Le Pape ne se situe pas au niveau des solutions ; il indique un chemin. Face à la gravité du réchauffement climatique et à la maltraitance de la planète «  il faut entrer en dialogue avec tous au sujet de notre maison commune… chercher ensemble des chemins de libération ». Ce désir de dialogue entre tous conduit François à
adresser son texte à «  tous les hommes de bonne volonté », clin d’oeil en direction du Pape Jean XXIII à qui l’expression est empruntée. Une pratique nouvelle pour une « écologie intégrale » est l’affaire de tous, et non des seuls gouvernements qui ne sont bien souvent que le reflet de leur opinion publique. François met en garde contre des vues écologiques étriquées, il s’élève notamment contre les mouvements qui prônent la limitation de la population comme solution à la crise écologique.
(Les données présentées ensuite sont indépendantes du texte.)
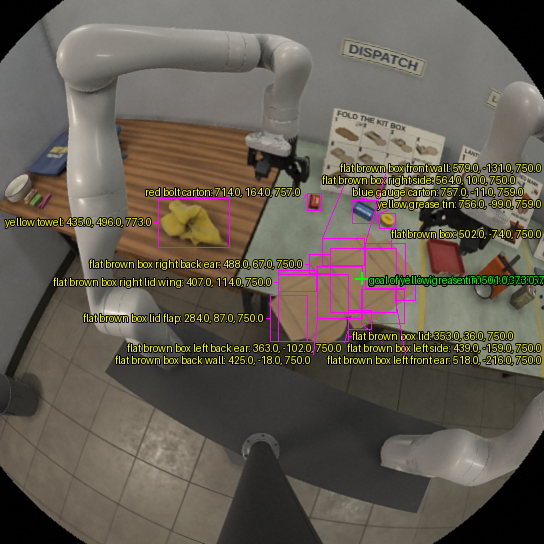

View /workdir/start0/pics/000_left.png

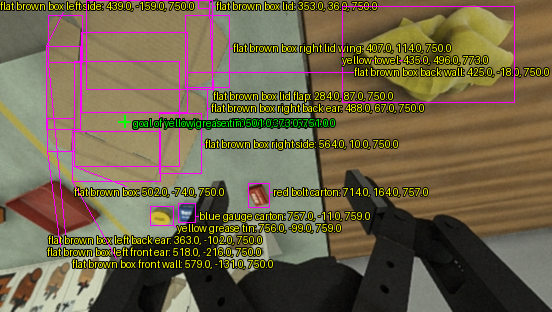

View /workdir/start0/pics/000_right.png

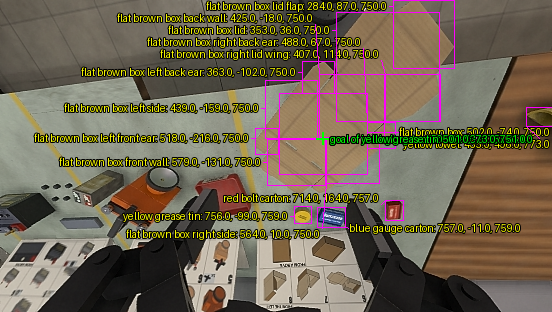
Le Pape fait un constat : « Nous n’avons jamais autant maltraité ni fait de mal à notre maison commune qu’en ces deux derniers siècles ». Mais la crise écologique n’est pas séparable de la crise sociale. C’est pourquoi le Pape parle d’ « écologie intégrale qui a clairement des dimensions humaines et sociales ». Il faut lutter contre les inégalités que ce soit à l’intérieur des nations comme entre les nations. François n’hésite pas à écrire : « Il y a une vraie “dette écologique“ entre le Nord et le Sud. Cette dette doit être soldée, aussi les pays développés sont-ils invités à réduire de manière significative leur consommation d’énergie, ce qui oblige chacun à modifier sa manière de vivre. Un soutien très net est apporté au développement des énergies renouvelables :
« L’exploitation directe de l’abondante énergie solaire demande que des mécanismes et des subsides soient établis de sorte que les pays en développement puissent y accéder ». Le marché du carbone n’est pas une solution, car c’est encore le point de vue des sociétés riches qui est pris en considération.
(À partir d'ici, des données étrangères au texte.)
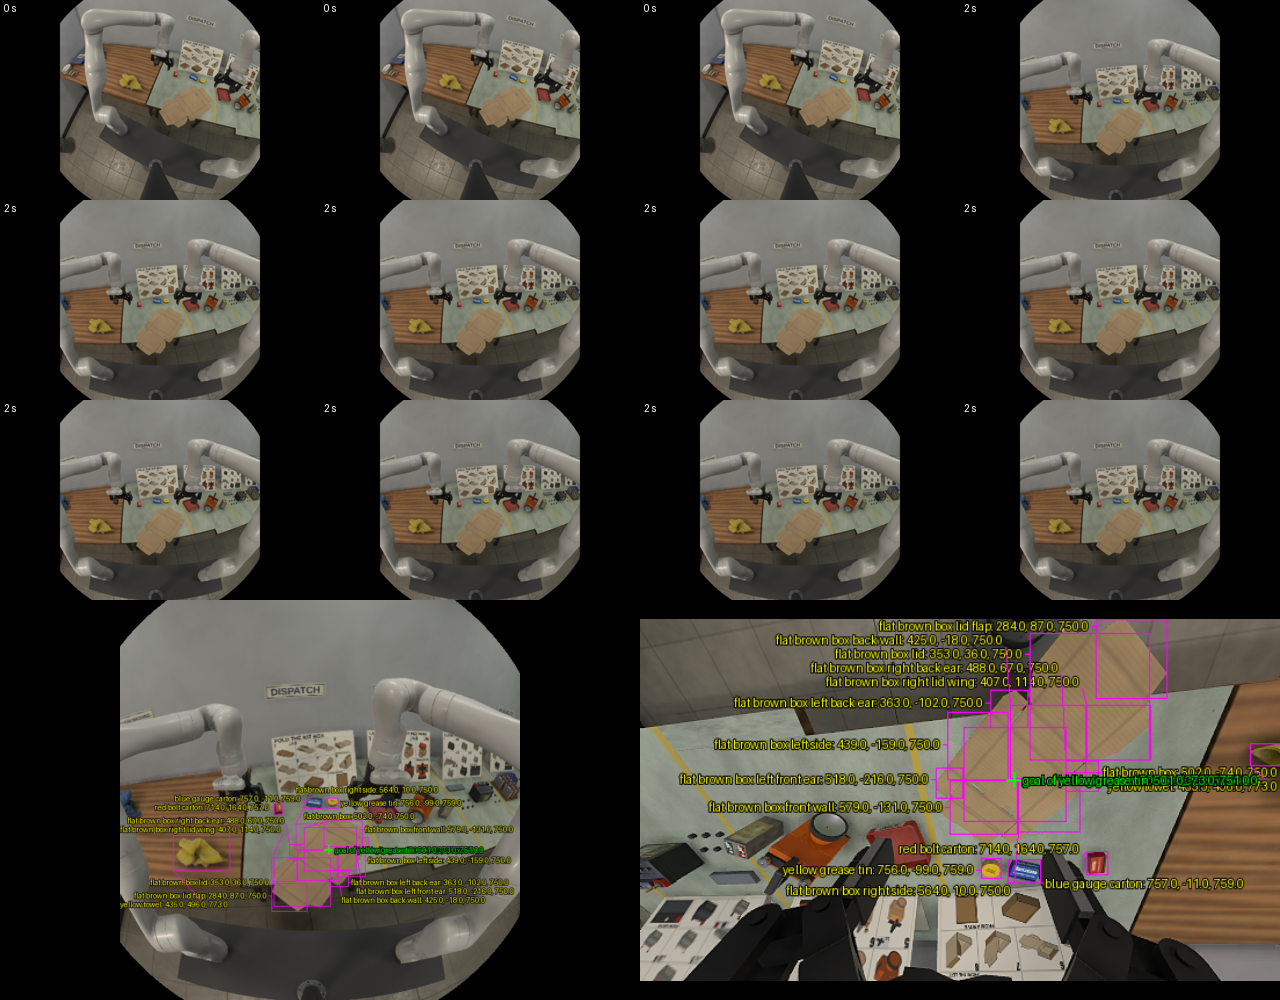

Notre monde est un monde limité ; son exploitation pour le bien-être d’une seule catégorie de la population est inacceptable. Tout ce qui est possible ne convient pas : « Jamais l’humanité n’a eu autant de pouvoir sur elle-même et rien ne garantit qu’elle s’en servira toujours bien ». Il faut faire des choix éthiques et savoir se restreindre volontairement. L’écologie ne trouve son véritable sens que dans la mesure où elle est sous-tendue par un désir de fraternité universelle : « Nous ne pouvons pas prétendre soigner notre relation à la nature et à l’environnement sans assainir toutes les relations fondamentales de l’être humain ». Ce lien entre nature et fraternité
universelle a été aussi une pensée chère au saint d’Assise.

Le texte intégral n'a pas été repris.